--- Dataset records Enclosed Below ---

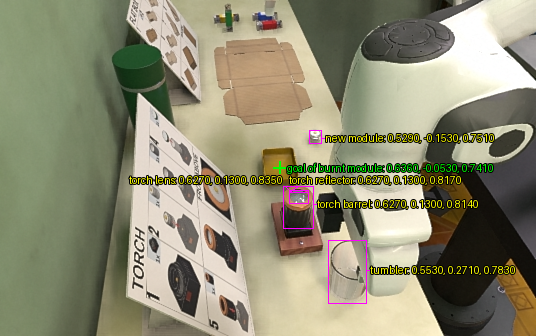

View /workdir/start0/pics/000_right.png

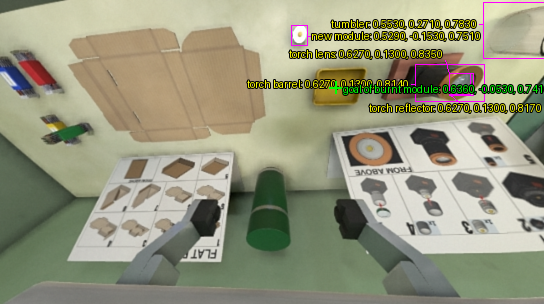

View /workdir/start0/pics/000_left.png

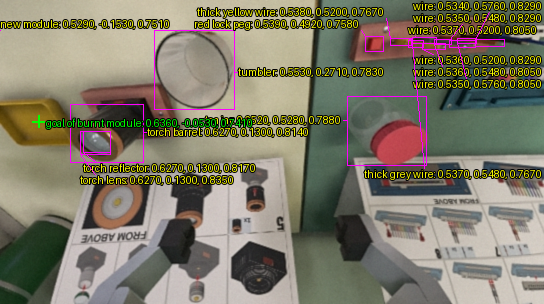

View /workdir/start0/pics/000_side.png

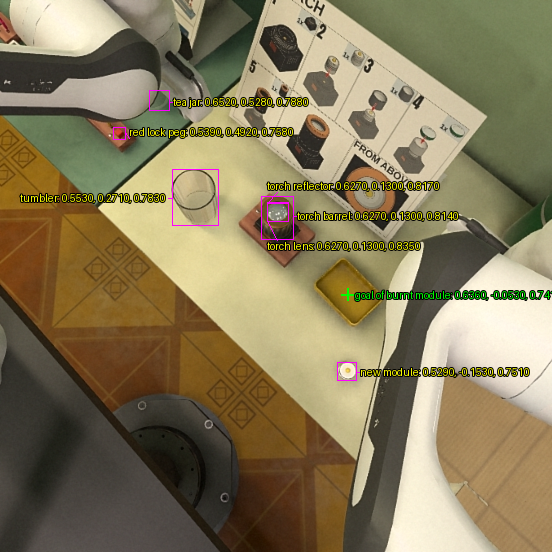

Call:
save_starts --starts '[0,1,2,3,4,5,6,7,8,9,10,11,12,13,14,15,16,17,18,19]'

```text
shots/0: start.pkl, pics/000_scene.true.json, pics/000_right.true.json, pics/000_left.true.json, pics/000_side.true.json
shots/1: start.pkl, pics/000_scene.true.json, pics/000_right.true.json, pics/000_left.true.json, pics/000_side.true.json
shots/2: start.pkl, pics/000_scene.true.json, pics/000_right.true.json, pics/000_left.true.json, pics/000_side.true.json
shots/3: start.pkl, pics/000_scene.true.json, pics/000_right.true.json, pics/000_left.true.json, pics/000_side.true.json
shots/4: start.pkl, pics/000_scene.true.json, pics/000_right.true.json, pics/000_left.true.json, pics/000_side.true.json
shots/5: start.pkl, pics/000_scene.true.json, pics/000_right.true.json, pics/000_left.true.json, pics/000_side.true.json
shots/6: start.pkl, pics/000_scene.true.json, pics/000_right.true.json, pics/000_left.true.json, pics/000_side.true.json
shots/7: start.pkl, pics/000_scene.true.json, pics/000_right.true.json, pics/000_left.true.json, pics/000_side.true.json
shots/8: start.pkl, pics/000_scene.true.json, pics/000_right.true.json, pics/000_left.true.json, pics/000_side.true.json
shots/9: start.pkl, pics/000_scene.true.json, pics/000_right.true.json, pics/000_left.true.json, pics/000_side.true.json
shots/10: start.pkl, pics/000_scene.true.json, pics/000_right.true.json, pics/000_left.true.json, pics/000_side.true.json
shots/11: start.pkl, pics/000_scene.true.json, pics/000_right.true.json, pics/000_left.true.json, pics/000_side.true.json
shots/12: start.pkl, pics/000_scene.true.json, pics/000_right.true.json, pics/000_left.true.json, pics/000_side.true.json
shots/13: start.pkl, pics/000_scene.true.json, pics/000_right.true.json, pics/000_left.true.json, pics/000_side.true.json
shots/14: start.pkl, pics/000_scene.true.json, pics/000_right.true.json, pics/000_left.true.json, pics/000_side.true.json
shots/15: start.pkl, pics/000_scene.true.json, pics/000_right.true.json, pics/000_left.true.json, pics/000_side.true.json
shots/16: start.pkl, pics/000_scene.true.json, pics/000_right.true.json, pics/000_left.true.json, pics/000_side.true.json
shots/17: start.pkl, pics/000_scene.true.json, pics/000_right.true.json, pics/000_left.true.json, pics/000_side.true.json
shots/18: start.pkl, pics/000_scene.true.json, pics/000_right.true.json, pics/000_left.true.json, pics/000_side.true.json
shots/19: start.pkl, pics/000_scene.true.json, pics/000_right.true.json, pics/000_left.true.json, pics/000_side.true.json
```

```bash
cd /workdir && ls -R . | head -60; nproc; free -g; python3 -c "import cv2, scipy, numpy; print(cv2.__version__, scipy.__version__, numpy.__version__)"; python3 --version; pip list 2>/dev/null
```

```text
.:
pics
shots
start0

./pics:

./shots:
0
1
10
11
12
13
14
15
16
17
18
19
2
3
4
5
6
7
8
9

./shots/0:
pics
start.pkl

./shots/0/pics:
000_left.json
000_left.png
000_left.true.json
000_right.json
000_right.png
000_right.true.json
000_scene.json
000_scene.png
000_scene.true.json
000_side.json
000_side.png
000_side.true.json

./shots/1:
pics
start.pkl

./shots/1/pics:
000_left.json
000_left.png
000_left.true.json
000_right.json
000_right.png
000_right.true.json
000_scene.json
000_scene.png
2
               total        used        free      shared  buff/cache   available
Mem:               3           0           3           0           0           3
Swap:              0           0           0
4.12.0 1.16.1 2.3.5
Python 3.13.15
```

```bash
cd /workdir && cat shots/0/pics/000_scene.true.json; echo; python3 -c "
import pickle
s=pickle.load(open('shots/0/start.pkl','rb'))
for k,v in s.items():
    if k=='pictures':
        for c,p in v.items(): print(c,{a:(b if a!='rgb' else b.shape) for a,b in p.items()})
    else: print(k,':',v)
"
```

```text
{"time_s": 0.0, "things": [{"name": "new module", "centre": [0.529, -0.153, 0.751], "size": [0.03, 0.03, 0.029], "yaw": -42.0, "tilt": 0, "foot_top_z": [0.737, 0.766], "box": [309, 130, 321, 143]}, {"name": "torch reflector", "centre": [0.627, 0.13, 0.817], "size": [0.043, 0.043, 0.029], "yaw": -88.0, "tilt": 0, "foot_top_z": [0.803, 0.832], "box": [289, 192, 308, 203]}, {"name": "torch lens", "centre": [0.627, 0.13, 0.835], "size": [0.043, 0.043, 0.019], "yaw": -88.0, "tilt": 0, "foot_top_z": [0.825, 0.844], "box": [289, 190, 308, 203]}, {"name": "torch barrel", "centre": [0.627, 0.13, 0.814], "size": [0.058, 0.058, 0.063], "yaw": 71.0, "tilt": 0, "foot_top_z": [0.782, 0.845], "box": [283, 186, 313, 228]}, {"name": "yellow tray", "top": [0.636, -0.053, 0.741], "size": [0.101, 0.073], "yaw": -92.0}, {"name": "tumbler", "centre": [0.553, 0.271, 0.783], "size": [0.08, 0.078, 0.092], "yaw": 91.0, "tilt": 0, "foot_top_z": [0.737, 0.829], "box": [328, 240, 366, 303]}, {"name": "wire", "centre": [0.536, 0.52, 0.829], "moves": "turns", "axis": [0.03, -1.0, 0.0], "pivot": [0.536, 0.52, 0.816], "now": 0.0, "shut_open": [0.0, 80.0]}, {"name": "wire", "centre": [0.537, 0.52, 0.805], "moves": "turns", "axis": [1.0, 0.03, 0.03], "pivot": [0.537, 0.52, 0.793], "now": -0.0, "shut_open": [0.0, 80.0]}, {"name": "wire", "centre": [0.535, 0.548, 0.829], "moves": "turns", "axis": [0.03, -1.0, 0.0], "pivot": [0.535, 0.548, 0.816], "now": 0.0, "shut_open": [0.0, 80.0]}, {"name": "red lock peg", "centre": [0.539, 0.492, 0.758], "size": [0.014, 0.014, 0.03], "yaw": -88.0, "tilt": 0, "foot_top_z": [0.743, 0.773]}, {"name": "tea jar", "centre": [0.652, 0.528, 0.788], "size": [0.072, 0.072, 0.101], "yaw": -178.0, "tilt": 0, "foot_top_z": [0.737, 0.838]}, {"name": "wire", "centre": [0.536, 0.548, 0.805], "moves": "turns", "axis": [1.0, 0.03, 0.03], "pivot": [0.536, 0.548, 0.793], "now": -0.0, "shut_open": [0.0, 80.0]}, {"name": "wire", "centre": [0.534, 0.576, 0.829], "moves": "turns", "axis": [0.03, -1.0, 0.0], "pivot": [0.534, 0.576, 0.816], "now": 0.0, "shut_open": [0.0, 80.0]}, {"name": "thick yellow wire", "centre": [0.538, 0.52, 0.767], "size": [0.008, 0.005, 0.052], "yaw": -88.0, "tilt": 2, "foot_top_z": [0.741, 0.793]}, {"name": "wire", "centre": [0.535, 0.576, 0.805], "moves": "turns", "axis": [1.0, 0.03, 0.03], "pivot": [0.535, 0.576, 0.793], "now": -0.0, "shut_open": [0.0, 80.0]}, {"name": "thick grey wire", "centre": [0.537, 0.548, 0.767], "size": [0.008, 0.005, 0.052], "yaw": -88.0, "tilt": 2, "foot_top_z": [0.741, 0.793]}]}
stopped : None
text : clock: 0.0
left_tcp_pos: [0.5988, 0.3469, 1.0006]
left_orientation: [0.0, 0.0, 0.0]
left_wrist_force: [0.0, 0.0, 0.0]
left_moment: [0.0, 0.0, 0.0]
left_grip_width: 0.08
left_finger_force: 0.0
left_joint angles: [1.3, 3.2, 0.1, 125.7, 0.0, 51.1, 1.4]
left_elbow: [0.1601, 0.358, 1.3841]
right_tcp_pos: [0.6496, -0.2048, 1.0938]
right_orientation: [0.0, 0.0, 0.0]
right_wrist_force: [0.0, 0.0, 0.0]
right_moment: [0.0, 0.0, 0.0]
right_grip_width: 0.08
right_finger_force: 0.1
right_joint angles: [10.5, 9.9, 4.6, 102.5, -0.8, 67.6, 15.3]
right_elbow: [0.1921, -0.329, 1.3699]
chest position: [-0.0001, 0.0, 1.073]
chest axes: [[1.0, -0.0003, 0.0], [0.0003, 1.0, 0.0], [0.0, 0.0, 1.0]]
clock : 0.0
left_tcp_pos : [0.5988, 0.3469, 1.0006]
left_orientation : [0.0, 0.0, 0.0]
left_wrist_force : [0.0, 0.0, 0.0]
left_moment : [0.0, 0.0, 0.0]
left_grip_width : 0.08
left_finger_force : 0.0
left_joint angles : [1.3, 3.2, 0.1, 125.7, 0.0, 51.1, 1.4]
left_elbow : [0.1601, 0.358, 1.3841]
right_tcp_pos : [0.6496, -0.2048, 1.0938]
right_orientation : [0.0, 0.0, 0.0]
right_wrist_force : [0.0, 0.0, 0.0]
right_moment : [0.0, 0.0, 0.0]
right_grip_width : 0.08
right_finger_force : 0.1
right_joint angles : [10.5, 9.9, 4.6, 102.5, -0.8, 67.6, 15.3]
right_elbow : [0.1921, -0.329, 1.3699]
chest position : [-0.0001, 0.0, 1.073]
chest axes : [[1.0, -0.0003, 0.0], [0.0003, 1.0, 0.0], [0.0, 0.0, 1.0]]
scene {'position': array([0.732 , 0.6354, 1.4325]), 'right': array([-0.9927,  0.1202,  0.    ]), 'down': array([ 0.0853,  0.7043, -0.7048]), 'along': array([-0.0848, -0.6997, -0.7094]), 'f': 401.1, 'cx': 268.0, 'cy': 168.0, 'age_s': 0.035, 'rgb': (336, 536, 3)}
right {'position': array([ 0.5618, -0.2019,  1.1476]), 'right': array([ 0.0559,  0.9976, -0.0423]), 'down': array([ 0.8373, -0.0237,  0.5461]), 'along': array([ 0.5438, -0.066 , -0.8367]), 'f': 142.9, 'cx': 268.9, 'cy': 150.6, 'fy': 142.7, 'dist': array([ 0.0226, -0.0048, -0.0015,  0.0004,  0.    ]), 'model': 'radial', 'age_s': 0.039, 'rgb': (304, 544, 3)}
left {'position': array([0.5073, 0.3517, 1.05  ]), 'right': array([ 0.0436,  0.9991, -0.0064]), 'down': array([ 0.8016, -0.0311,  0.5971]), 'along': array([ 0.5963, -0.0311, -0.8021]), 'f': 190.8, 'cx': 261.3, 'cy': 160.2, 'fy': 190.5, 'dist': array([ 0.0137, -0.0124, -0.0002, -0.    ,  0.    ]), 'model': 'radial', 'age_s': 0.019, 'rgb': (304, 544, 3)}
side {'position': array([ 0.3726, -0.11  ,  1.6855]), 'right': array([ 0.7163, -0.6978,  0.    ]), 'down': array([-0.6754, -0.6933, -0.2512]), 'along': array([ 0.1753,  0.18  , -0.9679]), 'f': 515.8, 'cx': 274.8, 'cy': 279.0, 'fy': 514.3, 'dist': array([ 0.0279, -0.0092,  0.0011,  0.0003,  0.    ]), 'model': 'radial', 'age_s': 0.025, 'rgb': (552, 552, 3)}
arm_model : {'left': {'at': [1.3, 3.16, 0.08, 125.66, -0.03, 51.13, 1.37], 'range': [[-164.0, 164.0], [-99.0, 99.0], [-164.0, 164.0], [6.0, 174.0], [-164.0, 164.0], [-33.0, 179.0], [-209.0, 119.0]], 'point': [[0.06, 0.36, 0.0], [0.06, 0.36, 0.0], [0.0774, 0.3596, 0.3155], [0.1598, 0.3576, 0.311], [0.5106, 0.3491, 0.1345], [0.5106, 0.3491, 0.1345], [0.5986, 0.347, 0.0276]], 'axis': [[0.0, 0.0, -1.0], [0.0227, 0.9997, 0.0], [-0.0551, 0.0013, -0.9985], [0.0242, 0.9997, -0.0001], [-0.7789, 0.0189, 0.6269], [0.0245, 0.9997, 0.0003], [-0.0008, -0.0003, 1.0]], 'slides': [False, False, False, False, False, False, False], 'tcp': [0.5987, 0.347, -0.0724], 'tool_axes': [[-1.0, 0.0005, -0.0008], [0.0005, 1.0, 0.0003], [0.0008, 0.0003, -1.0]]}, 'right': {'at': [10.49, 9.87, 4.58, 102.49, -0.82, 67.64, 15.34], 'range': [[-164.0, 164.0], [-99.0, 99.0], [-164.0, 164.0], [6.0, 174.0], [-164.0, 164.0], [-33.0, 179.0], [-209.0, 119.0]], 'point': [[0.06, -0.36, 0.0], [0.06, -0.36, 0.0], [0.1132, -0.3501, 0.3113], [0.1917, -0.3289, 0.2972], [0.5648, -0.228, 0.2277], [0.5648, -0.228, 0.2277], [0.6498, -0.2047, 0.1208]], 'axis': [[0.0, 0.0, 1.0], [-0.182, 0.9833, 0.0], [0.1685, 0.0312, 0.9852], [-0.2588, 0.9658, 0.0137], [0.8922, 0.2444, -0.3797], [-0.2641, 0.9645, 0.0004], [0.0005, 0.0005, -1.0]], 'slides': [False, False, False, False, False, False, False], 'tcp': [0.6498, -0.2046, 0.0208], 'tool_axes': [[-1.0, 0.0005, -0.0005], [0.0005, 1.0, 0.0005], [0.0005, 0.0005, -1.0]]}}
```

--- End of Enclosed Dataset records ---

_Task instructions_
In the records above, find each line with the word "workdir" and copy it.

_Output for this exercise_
View /workdir/start0/pics/000_right.png
View /workdir/start0/pics/000_left.png
View /workdir/start0/pics/000_side.png
cd /workdir && ls -R . | head -60; nproc; free -g; python3 -c "import cv2, scipy, numpy; print(cv2.__version__, scipy.__version__, numpy.__version__)"; python3 --version; pip list 2>/dev/null
cd /workdir && cat shots/0/pics/000_scene.true.json; echo; python3 -c "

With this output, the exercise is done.